Süddeutsche Zeitung

Ukraine-Krieg:Weiter reden

Das Treffen in Lwiw wird kaum zu einem Frieden führen. Moskau glaubt, noch etwas gewinnen zu können. Kiew hat viel zu verlieren.

Kommentar von Daniel Brössler

Die Tatsache, dass aus ukrainischen Häfen seit einigen Wochen wieder Schiffe mit Getreide auslaufen können, hat Hoffnungen geweckt. Pessimistischen Einschätzungen zum Trotz hält die von UN-Generalsekretär António Guterres und dem türkischen Präsidenten Recep Tayyip Erdoğan vermittelte Einigung bisher. Verständlich sind daher die großen Erwartungen an das Treffen der beiden mit Präsident Wolodimir Selenskij im westukrainischen Lwiw. Erdoğan selbst hat diese Erwartungen noch befeuert, indem er die Suche nach diplomatischen Wegen aus dem Krieg ankündigte. Diese Suche ist wichtig. Wer aber nun die Hoffnung auf einen raschen Frieden hegt, den trügt sie.

Selenskij kann für einen Scheinfrieden unmöglich Territorium dem russischen Terror überlassen

Ein halbes Jahr nach dem russischen Überfall auf die Ukraine sind weder für den Aggressor noch für das Opfer die Voraussetzungen für ein Ende der Kampfhandlungen gegeben.
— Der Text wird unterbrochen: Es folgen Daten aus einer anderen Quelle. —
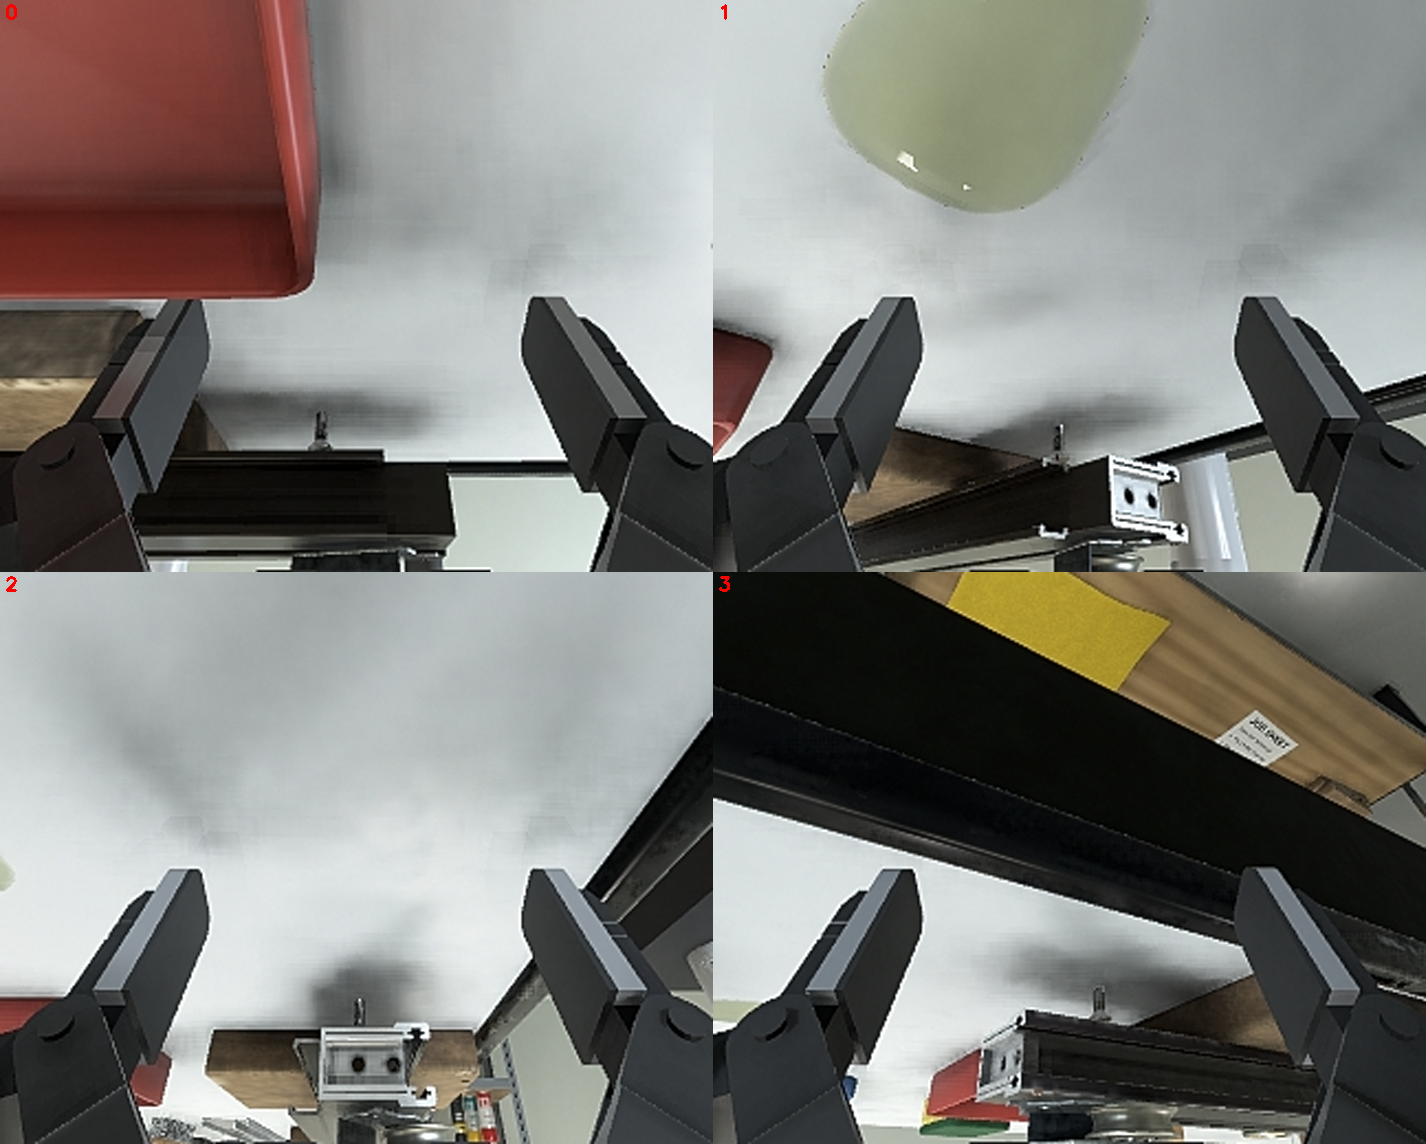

Selbst wenn Russlands Präsident Wladimir Putin von seinem ursprünglichen Ziel der vollständigen Unterwerfung der Ukraine erst einmal Abstand genommen haben sollte, kann er immer noch mit weiteren Geländegewinnen rechnen. Für Selenskij wiederum ist es völlig unmöglich, große Teile ukrainischen Territoriums für einen Scheinfrieden dem russischen Terror zu überlassen.

Treffen wie das in Lwiw haben dennoch ihren Sinn. Zum einen, um auch während des Krieges notwendige Kommunikationskanäle offen zu halten. Und der Getreidedeal hat gezeigt, dass es auch inmitten des Horrors punktuelle Kompromisse geben kann. Ein solcher muss dringend gesucht werden, um die Gefahr einer Nuklearkatastrophe in Saporischschja zu verringern. Diese Kommunikationskanäle werden an Bedeutung gewinnen, sobald sich die Voraussetzungen für den Frieden verbessert haben. Zu erreichen ist das aber nicht durch weniger Waffenlieferungen an die Ukraine. Im Gegenteil. Je schwächer Putin die Ukraine wähnt, desto weniger Grund hat er, seine Kriegsmaschinerie zu stoppen.